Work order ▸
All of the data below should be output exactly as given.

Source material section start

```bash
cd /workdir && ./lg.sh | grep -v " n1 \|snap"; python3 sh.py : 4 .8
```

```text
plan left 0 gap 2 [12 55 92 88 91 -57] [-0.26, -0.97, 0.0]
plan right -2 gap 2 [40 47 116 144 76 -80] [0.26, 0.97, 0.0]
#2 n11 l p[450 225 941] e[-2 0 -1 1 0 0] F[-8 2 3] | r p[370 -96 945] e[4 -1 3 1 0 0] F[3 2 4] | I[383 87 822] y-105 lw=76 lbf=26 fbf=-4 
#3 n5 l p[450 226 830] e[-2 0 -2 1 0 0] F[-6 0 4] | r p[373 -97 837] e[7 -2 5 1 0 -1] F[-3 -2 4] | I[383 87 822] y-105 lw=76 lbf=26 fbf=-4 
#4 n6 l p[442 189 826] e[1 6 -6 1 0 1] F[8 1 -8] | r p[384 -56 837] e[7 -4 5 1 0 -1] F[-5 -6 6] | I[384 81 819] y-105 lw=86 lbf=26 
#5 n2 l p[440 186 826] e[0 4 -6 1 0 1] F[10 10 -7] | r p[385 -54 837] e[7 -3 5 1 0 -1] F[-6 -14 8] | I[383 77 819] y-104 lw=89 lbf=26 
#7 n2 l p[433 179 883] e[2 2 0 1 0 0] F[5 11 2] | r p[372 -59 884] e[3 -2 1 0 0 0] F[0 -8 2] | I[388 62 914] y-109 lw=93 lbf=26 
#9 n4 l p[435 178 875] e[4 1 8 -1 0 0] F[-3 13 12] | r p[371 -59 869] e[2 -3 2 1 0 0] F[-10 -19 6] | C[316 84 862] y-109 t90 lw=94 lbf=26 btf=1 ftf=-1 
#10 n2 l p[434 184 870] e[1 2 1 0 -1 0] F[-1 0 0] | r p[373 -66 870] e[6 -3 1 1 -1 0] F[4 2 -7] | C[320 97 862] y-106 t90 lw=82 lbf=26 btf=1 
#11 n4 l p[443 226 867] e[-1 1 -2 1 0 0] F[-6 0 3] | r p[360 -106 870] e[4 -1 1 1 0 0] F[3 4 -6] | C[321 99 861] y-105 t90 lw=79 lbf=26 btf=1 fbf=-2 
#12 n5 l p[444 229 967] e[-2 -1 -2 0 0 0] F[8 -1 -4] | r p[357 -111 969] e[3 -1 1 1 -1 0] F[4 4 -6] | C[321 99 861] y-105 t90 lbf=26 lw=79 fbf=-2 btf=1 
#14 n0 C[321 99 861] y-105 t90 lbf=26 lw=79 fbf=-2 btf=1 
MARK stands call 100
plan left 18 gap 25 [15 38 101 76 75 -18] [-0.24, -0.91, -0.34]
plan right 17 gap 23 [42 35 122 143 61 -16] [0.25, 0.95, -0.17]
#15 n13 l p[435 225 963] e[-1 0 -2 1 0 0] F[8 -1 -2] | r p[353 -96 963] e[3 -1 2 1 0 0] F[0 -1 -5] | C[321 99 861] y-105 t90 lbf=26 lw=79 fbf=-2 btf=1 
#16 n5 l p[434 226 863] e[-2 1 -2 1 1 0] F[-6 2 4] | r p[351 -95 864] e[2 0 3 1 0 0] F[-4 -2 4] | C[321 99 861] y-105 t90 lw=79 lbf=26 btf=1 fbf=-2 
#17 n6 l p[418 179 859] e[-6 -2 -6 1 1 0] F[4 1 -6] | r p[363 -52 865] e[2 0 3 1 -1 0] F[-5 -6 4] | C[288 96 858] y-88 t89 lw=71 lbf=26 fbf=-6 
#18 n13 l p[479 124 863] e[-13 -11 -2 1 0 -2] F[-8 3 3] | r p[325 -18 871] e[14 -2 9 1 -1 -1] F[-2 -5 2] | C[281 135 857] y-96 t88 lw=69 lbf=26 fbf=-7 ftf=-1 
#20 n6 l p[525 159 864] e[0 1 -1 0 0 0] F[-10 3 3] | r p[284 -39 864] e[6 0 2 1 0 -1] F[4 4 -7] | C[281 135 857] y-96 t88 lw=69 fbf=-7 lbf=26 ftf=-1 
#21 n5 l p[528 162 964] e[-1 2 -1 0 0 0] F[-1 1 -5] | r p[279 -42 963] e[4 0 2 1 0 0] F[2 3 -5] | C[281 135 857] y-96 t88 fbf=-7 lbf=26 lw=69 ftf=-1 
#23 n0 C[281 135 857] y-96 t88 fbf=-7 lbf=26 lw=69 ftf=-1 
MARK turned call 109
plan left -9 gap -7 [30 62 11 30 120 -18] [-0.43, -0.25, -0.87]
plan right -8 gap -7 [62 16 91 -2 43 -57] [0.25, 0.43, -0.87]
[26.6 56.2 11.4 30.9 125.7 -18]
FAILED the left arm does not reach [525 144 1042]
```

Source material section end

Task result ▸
```bash
cd /workdir && ./lg.sh | grep -v " n1 \|snap"; python3 sh.py : 4 .8
```

```text
plan left 0 gap 2 [12 55 92 88 91 -57] [-0.26, -0.97, 0.0]
plan right -2 gap 2 [40 47 116 144 76 -80] [0.26, 0.97, 0.0]
#2 n11 l p[450 225 941] e[-2 0 -1 1 0 0] F[-8 2 3] | r p[370 -96 945] e[4 -1 3 1 0 0] F[3 2 4] | I[383 87 822] y-105 lw=76 lbf=26 fbf=-4 
#3 n5 l p[450 226 830] e[-2 0 -2 1 0 0] F[-6 0 4] | r p[373 -97 837] e[7 -2 5 1 0 -1] F[-3 -2 4] | I[383 87 822] y-105 lw=76 lbf=26 fbf=-4 
#4 n6 l p[442 189 826] e[1 6 -6 1 0 1] F[8 1 -8] | r p[384 -56 837] e[7 -4 5 1 0 -1] F[-5 -6 6] | I[384 81 819] y-105 lw=86 lbf=26 
#5 n2 l p[440 186 826] e[0 4 -6 1 0 1] F[10 10 -7] | r p[385 -54 837] e[7 -3 5 1 0 -1] F[-6 -14 8] | I[383 77 819] y-104 lw=89 lbf=26 
#7 n2 l p[433 179 883] e[2 2 0 1 0 0] F[5 11 2] | r p[372 -59 884] e[3 -2 1 0 0 0] F[0 -8 2] | I[388 62 914] y-109 lw=93 lbf=26 
#9 n4 l p[435 178 875] e[4 1 8 -1 0 0] F[-3 13 12] | r p[371 -59 869] e[2 -3 2 1 0 0] F[-10 -19 6] | C[316 84 862] y-109 t90 lw=94 lbf=26 btf=1 ftf=-1 
#10 n2 l p[434 184 870] e[1 2 1 0 -1 0] F[-1 0 0] | r p[373 -66 870] e[6 -3 1 1 -1 0] F[4 2 -7] | C[320 97 862] y-106 t90 lw=82 lbf=26 btf=1 
#11 n4 l p[443 226 867] e[-1 1 -2 1 0 0] F[-6 0 3] | r p[360 -106 870] e[4 -1 1 1 0 0] F[3 4 -6] | C[321 99 861] y-105 t90 lw=79 lbf=26 btf=1 fbf=-2 
#12 n5 l p[444 229 967] e[-2 -1 -2 0 0 0] F[8 -1 -4] | r p[357 -111 969] e[3 -1 1 1 -1 0] F[4 4 -6] | C[321 99 861] y-105 t90 lbf=26 lw=79 fbf=-2 btf=1 
#14 n0 C[321 99 861] y-105 t90 lbf=26 lw=79 fbf=-2 btf=1 
MARK stands call 100
plan left 18 gap 25 [15 38 101 76 75 -18] [-0.24, -0.91, -0.34]
plan right 17 gap 23 [42 35 122 143 61 -16] [0.25, 0.95, -0.17]
#15 n13 l p[435 225 963] e[-1 0 -2 1 0 0] F[8 -1 -2] | r p[353 -96 963] e[3 -1 2 1 0 0] F[0 -1 -5] | C[321 99 861] y-105 t90 lbf=26 lw=79 fbf=-2 btf=1 
#16 n5 l p[434 226 863] e[-2 1 -2 1 1 0] F[-6 2 4] | r p[351 -95 864] e[2 0 3 1 0 0] F[-4 -2 4] | C[321 99 861] y-105 t90 lw=79 lbf=26 btf=1 fbf=-2 
#17 n6 l p[418 179 859] e[-6 -2 -6 1 1 0] F[4 1 -6] | r p[363 -52 865] e[2 0 3 1 -1 0] F[-5 -6 4] | C[288 96 858] y-88 t89 lw=71 lbf=26 fbf=-6 
#18 n13 l p[479 124 863] e[-13 -11 -2 1 0 -2] F[-8 3 3] | r p[325 -18 871] e[14 -2 9 1 -1 -1] F[-2 -5 2] | C[281 135 857] y-96 t88 lw=69 lbf=26 fbf=-7 ftf=-1 
#20 n6 l p[525 159 864] e[0 1 -1 0 0 0] F[-10 3 3] | r p[284 -39 864] e[6 0 2 1 0 -1] F[4 4 -7] | C[281 135 857] y-96 t88 lw=69 fbf=-7 lbf=26 ftf=-1 
#21 n5 l p[528 162 964] e[-1 2 -1 0 0 0] F[-1 1 -5] | r p[279 -42 963] e[4 0 2 1 0 0] F[2 3 -5] | C[281 135 857] y-96 t88 fbf=-7 lbf=26 lw=69 ftf=-1 
#23 n0 C[281 135 857] y-96 t88 fbf=-7 lbf=26 lw=69 ftf=-1 
MARK turned call 109
plan left -9 gap -7 [30 62 11 30 120 -18] [-0.43, -0.25, -0.87]
plan right -8 gap -7 [62 16 91 -2 43 -57] [0.25, 0.43, -0.87]
[26.6 56.2 11.4 30.9 125.7 -18]
FAILED the left arm does not reach [525 144 1042]
```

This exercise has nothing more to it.